The monarch butterfly is not listed as endangered but scientists said deforestation could threaten its existence.
The monarchs' annual 5,500-kilometre journey from the forests of Canada and parts of the U.S. to the central Mexican mountains is considered an aesthetic and scientific wonder.
While there was talk of co-operating to save species and fight pollution, there was also concern that the commission was more concerned about politics than the environment.
Ann Mitchell, a Canadian delegate from the Canadian Institute for Environmental Law and Policy, complained that even when the CEC produces excellent research, political ministers often do nothing to implement recommended changes.
"We have a problem in terms of … the political will to take action to remedy it," she told the CBC.
Contributed to carbon emissions
And though the air was thick with talk of global warming and greenhouse gases, the conference was full of participants whose flights to Mexico contributed tonnes of carbon emissions to the environment.

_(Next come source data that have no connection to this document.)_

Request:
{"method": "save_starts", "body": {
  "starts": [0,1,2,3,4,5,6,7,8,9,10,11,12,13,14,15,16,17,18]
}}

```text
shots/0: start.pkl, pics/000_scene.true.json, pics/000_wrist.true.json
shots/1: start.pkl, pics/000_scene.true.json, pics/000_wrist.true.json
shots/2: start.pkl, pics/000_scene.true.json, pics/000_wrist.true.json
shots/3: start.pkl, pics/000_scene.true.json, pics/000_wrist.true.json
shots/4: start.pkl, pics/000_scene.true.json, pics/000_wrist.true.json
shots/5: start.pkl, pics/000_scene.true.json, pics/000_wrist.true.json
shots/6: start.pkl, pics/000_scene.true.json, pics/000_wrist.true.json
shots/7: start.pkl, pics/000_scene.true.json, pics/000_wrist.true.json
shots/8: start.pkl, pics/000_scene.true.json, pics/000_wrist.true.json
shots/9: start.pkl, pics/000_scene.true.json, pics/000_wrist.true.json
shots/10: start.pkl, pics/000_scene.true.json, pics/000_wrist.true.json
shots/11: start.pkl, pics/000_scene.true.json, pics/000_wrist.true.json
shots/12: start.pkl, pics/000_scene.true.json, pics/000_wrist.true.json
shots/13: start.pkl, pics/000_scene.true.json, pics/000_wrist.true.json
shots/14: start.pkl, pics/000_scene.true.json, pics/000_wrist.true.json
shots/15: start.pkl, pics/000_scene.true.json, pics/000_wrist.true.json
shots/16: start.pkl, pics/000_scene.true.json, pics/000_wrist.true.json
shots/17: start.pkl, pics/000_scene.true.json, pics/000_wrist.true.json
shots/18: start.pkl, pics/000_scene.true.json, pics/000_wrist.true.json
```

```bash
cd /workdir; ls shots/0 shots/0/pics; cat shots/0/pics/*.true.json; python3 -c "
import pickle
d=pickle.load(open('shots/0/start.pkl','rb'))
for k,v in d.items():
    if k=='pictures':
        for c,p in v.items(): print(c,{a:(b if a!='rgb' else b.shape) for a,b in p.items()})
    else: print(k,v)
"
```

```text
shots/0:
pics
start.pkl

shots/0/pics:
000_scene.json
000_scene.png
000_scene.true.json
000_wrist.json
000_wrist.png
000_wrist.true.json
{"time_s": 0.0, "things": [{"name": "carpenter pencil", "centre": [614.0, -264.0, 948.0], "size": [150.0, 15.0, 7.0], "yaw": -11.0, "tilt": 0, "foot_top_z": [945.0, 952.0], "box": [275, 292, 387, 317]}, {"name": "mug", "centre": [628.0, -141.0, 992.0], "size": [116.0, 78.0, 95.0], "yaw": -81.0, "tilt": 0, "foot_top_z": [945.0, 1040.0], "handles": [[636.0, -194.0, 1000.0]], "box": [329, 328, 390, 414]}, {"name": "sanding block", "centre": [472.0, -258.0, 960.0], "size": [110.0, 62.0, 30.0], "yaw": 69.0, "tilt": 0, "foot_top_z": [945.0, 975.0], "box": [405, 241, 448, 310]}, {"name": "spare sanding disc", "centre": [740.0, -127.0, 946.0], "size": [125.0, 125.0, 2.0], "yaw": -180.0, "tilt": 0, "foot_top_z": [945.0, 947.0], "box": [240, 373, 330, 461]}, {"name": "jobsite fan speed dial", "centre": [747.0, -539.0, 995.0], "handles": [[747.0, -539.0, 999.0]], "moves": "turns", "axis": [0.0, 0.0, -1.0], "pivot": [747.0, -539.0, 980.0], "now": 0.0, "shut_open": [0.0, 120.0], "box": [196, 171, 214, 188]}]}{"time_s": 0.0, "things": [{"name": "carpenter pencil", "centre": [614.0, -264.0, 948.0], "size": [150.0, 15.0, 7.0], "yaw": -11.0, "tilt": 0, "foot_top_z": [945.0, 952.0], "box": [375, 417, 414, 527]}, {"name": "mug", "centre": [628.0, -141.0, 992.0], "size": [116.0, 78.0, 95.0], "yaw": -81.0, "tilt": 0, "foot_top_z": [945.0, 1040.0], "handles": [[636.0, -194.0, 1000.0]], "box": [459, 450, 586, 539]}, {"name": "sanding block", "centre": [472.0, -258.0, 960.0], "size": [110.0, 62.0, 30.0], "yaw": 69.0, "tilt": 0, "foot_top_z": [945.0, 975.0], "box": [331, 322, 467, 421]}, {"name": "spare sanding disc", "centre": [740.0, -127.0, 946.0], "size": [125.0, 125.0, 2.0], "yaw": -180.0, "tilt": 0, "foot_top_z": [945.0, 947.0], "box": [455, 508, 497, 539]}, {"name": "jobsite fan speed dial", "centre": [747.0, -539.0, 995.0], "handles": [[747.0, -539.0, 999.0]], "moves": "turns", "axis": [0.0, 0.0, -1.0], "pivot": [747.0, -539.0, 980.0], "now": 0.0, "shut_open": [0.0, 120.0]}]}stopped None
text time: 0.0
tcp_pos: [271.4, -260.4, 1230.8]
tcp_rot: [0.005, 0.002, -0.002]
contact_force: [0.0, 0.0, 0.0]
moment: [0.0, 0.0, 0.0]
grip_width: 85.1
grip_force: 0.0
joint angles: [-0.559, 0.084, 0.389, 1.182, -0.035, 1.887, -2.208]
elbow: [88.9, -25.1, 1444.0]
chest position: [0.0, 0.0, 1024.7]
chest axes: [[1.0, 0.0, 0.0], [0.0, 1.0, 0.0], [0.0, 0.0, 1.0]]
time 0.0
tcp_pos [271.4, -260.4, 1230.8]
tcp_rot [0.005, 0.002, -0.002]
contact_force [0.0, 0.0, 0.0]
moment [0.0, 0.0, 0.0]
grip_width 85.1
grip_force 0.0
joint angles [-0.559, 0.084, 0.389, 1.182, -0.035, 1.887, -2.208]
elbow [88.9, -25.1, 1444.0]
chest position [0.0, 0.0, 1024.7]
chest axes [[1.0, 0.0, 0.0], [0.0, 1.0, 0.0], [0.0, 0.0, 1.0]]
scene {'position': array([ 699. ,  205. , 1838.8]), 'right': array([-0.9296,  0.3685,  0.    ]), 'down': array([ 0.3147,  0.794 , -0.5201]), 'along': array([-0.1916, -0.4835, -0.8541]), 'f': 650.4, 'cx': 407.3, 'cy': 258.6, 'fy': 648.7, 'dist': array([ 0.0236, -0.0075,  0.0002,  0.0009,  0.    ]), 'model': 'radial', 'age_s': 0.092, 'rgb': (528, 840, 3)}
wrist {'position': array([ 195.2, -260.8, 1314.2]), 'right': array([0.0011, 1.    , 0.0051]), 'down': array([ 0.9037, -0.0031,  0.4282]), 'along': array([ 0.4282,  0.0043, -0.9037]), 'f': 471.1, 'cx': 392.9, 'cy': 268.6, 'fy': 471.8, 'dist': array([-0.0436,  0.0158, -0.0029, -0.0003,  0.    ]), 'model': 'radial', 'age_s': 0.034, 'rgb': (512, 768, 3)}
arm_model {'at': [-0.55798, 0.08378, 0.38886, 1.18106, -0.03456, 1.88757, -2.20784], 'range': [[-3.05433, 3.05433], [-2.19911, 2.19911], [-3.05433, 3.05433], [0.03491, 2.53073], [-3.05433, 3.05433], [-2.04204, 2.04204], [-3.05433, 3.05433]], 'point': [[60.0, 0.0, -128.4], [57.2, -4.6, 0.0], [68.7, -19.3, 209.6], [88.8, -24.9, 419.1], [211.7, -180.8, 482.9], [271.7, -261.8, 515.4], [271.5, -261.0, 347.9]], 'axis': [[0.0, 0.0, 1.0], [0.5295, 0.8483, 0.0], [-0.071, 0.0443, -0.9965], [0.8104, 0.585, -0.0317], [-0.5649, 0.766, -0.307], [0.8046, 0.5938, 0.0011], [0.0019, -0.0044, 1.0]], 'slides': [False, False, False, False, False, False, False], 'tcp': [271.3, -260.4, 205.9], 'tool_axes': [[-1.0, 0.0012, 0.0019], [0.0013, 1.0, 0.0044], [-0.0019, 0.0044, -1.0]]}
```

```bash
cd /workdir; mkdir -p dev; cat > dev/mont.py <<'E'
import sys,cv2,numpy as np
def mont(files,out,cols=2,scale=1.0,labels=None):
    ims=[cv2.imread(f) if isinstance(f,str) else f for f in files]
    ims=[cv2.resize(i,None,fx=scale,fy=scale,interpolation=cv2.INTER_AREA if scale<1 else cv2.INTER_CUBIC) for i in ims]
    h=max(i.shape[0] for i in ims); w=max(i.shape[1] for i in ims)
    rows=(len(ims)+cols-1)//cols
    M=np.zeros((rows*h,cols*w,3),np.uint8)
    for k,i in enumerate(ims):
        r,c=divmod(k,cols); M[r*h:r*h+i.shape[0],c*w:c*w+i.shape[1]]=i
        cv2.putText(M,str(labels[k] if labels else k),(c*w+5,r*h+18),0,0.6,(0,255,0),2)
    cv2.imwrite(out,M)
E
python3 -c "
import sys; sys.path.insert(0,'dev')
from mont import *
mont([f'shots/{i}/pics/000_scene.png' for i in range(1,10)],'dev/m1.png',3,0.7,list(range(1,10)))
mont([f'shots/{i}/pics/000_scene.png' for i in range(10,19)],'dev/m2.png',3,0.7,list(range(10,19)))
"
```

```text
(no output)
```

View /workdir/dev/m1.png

Quebec delegate Jean Guy Depot said that as an environmentalist, it would be his last time travelling by air for the CEC.
"In the future I won't take planes outside of Canada so it's probably my last visit to Mexico. And I would like to participate by webcam," he said.
Exequiel Escurra, a leading research scientist from Mexico, said he hoped the commission would address controversial trade-related issues such as U.S. corn subsidies.
He said the subsidies are devastating to Mexican farmers, who are driven off the land and forced to clearcut forests in order to grow more corn. The crisis is both a social and an environmental one, he said.
Efforts to save vaquita marina
"There's an issue of justice in the subsidies that I do hope the Commission for Environmental Co-operation can see because it is related to trade, which is the basic role for the CEC," he said.
Along with efforts to save threatened monarch butterflies, the three countries also agreed to joint efforts to aid the vaquita marina, a grey porpoise native to the Gulf of California, also known as the Sea of Cortés or the Sea of Cortez. They are sometimes caught in fishing nets and their habitat is damaged by shrimp boats that trawl the sea floor.
Only 500 of the porpoises are thought to exist, environmentalists say.
The CEC — a panel set up by Mexico, the U.S. and Canada under the North American Free Trade Agreement — also said it has launched a Google Earth mapping tool that lets users explore pollution data from more than 30,000 industrial facilities in the three countries.